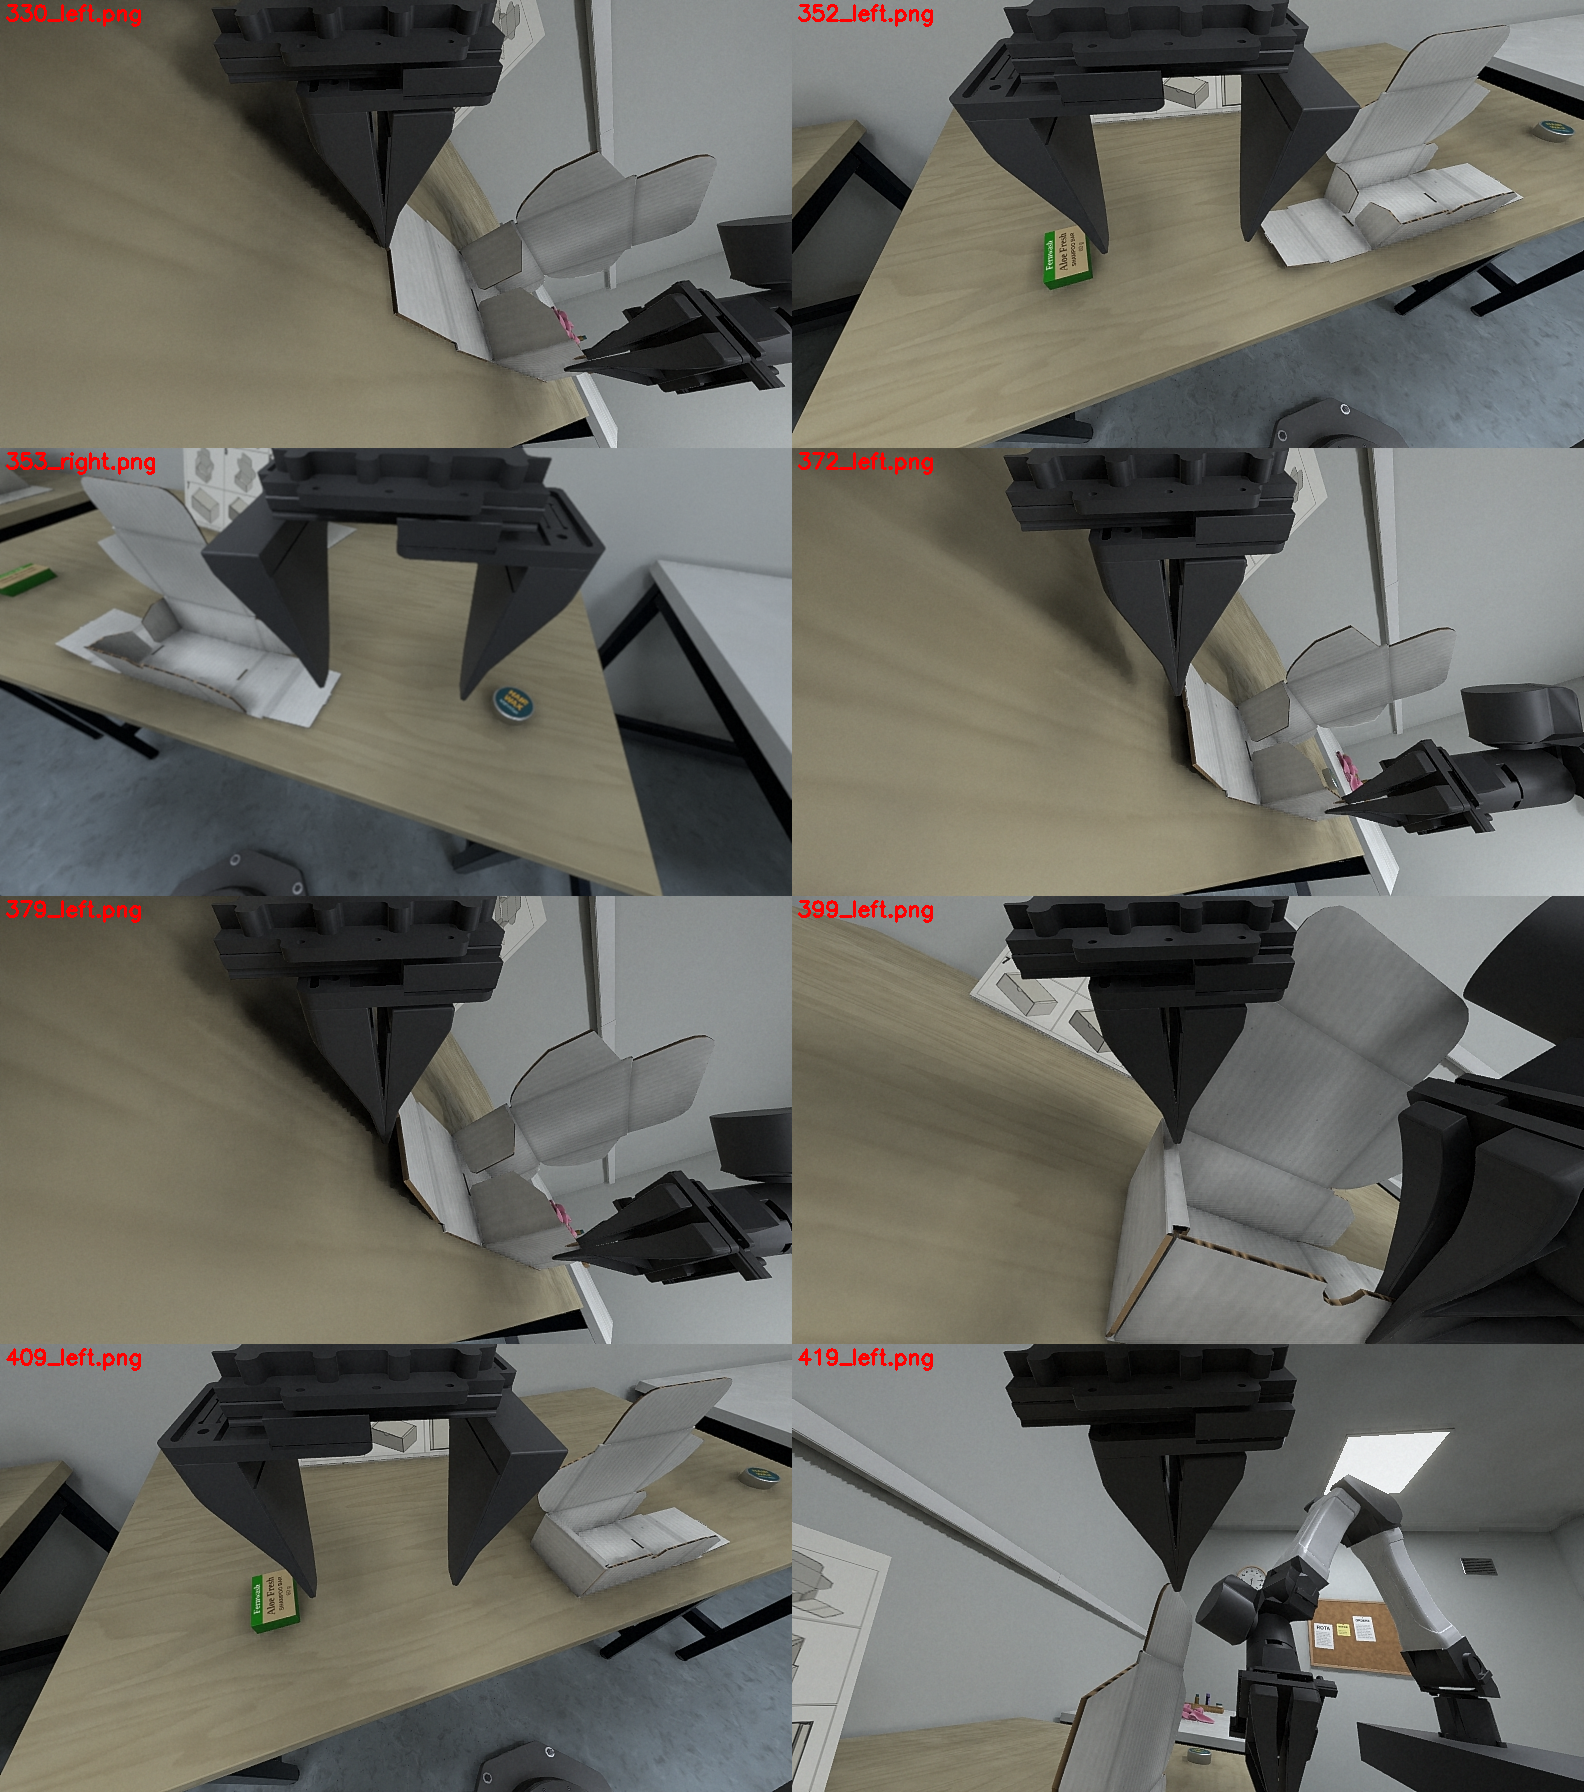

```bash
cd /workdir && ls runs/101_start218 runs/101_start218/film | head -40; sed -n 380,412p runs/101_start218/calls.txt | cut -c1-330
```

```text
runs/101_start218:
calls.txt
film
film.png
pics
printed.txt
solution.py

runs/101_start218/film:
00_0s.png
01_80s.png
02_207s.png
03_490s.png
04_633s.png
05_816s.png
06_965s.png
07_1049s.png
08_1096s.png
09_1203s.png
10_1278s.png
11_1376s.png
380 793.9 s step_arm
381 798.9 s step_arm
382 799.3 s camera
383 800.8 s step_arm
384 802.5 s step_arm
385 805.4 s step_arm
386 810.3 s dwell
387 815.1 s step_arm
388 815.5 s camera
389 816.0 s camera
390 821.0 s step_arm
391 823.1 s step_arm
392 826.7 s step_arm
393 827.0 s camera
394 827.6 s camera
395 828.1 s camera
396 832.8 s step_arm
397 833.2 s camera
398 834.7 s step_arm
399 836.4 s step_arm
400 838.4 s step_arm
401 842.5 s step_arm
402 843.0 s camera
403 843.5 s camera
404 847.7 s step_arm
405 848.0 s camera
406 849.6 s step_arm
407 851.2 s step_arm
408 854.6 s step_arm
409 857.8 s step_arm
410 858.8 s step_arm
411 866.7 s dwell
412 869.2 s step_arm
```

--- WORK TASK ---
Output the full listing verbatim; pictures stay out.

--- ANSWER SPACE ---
```bash
cd /workdir && ls runs/101_start218 runs/101_start218/film | head -40; sed -n 380,412p runs/101_start218/calls.txt | cut -c1-330
```

```text
runs/101_start218:
calls.txt
film
film.png
pics
printed.txt
solution.py

runs/101_start218/film:
00_0s.png
01_80s.png
02_207s.png
03_490s.png
04_633s.png
05_816s.png
06_965s.png
07_1049s.png
08_1096s.png
09_1203s.png
10_1278s.png
11_1376s.png
380 793.9 s step_arm
381 798.9 s step_arm
382 799.3 s camera
383 800.8 s step_arm
384 802.5 s step_arm
385 805.4 s step_arm
386 810.3 s dwell
387 815.1 s step_arm
388 815.5 s camera
389 816.0 s camera
390 821.0 s step_arm
391 823.1 s step_arm
392 826.7 s step_arm
393 827.0 s camera
394 827.6 s camera
395 828.1 s camera
396 832.8 s step_arm
397 833.2 s camera
398 834.7 s step_arm
399 836.4 s step_arm
400 838.4 s step_arm
401 842.5 s step_arm
402 843.0 s camera
403 843.5 s camera
404 847.7 s step_arm
405 848.0 s camera
406 849.6 s step_arm
407 851.2 s step_arm
408 854.6 s step_arm
409 857.8 s step_arm
410 858.8 s step_arm
411 866.7 s dwell
412 869.2 s step_arm
```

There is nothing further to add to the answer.